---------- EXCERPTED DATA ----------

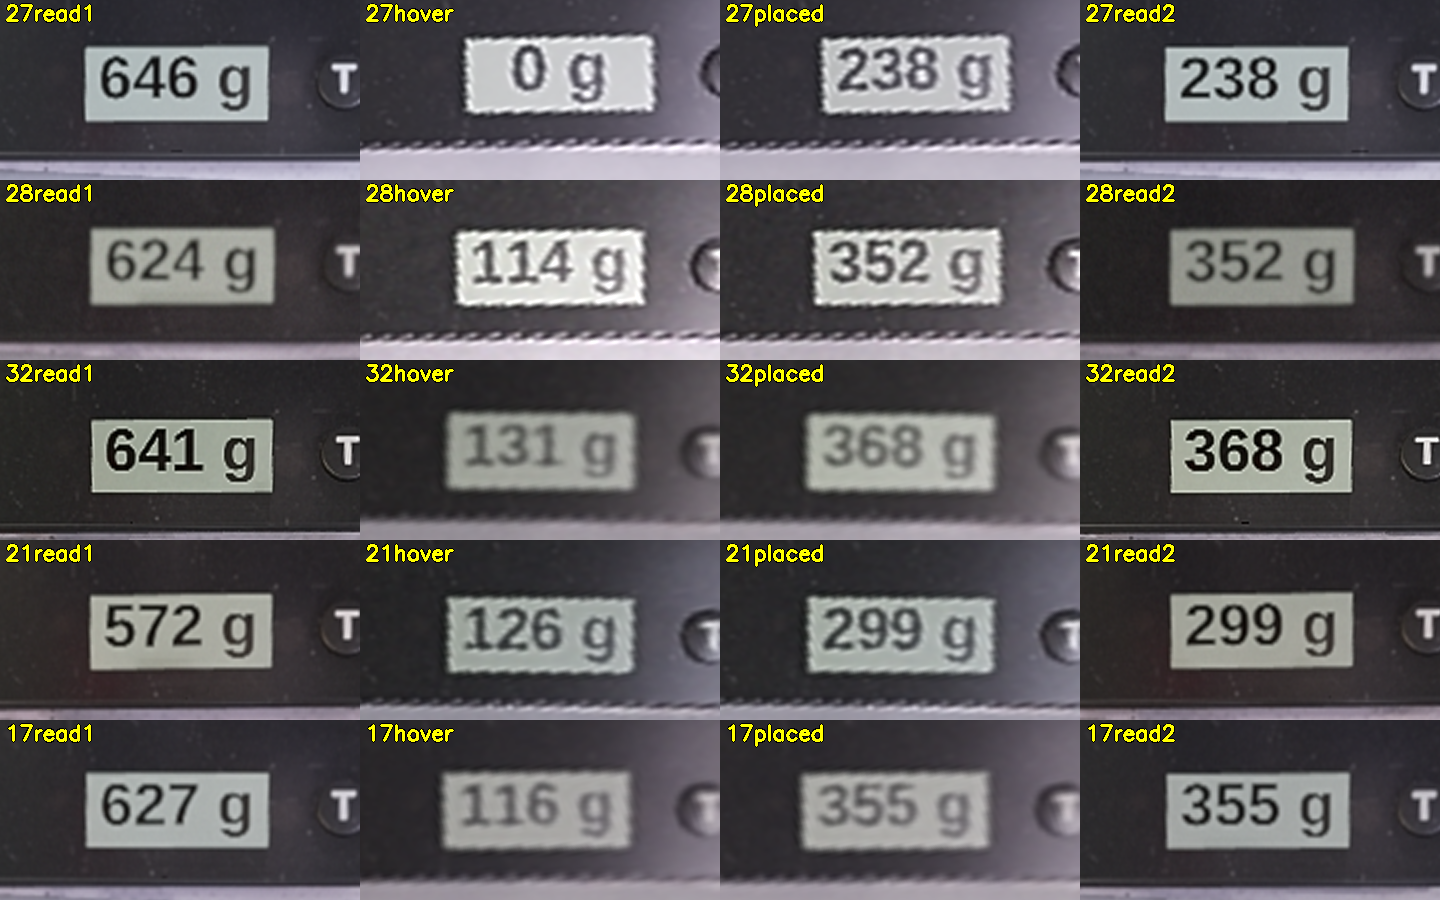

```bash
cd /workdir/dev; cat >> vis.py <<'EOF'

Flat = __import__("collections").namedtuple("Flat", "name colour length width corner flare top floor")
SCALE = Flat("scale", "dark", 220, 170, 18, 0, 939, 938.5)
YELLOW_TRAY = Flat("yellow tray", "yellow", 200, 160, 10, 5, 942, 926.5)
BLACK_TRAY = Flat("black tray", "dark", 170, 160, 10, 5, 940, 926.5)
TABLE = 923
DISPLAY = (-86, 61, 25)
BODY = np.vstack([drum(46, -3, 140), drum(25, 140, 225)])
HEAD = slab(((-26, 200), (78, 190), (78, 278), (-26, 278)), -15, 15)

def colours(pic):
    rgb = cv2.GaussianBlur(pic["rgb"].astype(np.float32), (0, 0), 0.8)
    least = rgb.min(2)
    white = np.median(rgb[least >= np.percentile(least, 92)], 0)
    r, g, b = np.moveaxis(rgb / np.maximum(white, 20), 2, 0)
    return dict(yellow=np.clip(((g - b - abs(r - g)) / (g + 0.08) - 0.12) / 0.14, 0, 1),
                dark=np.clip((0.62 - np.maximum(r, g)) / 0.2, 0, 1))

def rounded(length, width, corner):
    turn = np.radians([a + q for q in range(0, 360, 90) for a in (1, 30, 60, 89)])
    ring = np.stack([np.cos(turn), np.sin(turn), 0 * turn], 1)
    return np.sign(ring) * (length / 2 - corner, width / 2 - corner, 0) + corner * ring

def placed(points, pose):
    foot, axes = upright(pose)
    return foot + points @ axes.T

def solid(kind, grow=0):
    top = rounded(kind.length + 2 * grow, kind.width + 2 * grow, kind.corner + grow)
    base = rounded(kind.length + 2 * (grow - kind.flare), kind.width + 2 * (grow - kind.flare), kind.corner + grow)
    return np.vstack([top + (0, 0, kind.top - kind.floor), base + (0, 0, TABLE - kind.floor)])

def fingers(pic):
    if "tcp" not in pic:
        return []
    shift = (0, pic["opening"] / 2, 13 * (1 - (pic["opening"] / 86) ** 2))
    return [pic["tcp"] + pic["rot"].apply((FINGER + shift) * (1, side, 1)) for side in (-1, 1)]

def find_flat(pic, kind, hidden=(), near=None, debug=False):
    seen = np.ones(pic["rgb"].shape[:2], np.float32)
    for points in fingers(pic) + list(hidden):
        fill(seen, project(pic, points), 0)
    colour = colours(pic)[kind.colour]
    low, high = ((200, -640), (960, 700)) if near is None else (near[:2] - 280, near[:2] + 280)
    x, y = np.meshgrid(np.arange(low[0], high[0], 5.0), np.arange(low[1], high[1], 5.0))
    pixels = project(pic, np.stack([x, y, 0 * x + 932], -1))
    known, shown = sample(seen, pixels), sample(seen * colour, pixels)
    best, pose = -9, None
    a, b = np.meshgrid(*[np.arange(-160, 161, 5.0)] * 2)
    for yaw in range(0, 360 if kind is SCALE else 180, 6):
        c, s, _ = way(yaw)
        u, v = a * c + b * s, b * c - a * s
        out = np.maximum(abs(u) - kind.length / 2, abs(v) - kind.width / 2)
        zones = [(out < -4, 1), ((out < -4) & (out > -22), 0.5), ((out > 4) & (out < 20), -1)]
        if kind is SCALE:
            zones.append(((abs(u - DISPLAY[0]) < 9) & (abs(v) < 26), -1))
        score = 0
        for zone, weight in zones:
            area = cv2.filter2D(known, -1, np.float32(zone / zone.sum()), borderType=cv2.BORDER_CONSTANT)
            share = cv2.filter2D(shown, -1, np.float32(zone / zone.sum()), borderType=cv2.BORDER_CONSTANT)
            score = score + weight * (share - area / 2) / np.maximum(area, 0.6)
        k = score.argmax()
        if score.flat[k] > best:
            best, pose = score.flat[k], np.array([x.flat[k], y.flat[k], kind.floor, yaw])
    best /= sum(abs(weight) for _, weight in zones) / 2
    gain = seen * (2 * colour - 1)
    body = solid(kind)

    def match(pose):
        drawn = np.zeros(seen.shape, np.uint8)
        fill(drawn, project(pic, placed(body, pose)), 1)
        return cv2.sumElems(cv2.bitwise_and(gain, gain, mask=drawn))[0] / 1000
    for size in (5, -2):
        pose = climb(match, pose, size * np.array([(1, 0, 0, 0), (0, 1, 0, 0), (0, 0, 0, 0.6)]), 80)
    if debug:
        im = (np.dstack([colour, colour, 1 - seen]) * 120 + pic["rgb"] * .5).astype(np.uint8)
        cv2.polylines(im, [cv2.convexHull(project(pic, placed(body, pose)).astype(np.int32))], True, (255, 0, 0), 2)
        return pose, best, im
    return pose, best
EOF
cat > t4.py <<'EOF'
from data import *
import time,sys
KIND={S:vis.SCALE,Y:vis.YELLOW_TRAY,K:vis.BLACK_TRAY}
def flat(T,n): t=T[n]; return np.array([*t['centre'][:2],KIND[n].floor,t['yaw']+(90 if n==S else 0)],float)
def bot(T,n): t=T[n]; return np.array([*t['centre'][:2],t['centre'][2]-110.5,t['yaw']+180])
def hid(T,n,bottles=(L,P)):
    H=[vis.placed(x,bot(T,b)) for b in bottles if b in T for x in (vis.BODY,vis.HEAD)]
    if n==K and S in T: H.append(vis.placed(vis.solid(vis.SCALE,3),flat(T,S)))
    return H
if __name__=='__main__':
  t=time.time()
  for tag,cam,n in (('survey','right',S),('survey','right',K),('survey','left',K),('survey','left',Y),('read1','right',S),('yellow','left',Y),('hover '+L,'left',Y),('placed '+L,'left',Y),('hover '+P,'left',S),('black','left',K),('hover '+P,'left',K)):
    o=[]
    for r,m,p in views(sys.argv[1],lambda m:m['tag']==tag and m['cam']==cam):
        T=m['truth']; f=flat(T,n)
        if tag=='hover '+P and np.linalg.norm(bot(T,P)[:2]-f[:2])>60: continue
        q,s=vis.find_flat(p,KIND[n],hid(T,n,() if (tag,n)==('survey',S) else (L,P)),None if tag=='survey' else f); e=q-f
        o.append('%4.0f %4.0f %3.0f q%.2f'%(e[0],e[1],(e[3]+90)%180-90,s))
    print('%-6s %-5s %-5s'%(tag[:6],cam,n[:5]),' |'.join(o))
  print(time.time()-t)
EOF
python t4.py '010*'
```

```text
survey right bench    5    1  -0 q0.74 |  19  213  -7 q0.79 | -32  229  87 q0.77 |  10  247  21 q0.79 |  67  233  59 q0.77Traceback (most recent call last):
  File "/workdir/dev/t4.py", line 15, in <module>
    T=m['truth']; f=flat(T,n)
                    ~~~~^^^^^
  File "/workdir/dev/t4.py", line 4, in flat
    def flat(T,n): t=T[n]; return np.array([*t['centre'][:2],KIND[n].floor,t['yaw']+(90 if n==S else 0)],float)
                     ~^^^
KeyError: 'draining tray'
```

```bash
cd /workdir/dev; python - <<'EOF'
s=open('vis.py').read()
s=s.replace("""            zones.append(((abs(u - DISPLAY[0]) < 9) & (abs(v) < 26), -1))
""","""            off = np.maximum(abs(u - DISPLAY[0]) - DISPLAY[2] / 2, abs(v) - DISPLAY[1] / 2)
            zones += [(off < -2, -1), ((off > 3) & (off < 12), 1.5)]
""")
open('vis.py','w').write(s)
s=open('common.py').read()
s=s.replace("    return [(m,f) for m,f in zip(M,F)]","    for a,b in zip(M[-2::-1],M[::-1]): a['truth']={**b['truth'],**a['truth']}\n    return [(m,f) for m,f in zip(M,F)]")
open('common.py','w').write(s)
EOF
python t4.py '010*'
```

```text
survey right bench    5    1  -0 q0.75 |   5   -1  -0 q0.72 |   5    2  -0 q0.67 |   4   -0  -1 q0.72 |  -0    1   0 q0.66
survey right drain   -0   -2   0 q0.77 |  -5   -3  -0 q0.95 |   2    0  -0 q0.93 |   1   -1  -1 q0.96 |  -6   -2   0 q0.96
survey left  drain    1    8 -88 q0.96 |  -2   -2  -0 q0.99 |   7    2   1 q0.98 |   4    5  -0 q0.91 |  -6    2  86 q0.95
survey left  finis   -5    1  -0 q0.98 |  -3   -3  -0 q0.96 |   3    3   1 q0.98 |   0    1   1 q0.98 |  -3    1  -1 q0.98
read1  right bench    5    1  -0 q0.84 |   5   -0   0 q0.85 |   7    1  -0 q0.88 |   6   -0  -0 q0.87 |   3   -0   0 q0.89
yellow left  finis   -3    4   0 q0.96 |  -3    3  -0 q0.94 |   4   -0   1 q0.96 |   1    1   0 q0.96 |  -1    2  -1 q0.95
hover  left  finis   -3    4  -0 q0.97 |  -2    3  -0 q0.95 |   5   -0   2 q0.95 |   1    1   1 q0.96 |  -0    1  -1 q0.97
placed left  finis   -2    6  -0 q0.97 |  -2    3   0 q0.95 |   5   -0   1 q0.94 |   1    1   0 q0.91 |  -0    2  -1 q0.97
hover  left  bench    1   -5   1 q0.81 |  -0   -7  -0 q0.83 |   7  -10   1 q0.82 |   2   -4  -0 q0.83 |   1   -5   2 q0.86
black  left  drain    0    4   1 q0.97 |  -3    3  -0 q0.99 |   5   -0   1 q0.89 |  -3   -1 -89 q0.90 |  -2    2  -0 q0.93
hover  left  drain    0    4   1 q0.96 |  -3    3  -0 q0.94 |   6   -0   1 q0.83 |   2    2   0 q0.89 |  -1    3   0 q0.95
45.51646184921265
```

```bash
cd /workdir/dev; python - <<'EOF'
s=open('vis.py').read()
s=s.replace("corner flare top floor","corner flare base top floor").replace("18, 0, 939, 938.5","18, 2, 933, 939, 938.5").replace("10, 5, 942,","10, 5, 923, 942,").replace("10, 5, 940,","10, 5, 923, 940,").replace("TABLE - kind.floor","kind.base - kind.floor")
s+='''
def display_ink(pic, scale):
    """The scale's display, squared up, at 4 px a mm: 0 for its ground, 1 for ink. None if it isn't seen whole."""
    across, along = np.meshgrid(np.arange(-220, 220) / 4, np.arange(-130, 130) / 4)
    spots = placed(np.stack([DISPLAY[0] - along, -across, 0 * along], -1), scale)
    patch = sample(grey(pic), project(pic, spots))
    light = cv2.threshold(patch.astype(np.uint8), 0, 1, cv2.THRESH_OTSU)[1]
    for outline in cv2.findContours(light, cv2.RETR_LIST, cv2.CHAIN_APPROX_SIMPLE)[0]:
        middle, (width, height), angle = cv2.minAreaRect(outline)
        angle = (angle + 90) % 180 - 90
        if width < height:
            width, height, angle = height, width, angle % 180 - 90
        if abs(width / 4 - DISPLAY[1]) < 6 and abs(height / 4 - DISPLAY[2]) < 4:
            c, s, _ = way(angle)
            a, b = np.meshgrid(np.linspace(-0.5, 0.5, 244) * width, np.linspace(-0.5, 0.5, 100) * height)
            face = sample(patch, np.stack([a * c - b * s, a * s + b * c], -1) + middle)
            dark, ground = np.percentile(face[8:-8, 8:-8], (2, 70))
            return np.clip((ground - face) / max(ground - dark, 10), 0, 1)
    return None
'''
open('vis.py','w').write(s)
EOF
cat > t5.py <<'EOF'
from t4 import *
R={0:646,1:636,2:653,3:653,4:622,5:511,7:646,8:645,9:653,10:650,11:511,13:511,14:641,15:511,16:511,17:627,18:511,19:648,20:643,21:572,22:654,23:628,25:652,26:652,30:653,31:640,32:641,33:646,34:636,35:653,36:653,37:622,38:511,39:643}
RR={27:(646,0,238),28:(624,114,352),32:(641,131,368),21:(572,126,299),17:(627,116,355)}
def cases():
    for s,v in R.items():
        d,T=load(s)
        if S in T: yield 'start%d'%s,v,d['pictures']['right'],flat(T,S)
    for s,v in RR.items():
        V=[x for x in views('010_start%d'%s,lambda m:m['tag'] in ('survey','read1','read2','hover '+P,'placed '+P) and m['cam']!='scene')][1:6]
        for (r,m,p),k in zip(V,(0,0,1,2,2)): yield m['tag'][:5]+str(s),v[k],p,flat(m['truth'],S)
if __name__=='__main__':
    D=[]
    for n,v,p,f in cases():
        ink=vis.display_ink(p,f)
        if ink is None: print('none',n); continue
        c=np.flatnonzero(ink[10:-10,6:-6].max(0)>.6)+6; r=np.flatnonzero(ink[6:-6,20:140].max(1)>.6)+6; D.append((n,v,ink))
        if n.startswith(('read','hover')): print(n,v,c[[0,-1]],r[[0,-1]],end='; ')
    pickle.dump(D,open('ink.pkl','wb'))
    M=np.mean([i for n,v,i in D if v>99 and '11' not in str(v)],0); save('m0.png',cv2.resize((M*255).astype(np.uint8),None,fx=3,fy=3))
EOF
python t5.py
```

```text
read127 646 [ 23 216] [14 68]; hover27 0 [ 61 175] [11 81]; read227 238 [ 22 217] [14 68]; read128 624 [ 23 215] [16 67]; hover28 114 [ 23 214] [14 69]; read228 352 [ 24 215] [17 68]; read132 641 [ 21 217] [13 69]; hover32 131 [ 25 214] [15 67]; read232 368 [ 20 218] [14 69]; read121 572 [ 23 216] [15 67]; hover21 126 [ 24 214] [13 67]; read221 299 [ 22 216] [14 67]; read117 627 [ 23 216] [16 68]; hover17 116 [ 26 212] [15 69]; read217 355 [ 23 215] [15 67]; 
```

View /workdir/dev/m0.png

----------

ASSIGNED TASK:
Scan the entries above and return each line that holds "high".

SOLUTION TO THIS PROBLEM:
    low, high = ((200, -640), (960, 700)) if near is None else (near[:2] - 280, near[:2] + 280)
    x, y = np.meshgrid(np.arange(low[0], high[0], 5.0), np.arange(low[1], high[1], 5.0))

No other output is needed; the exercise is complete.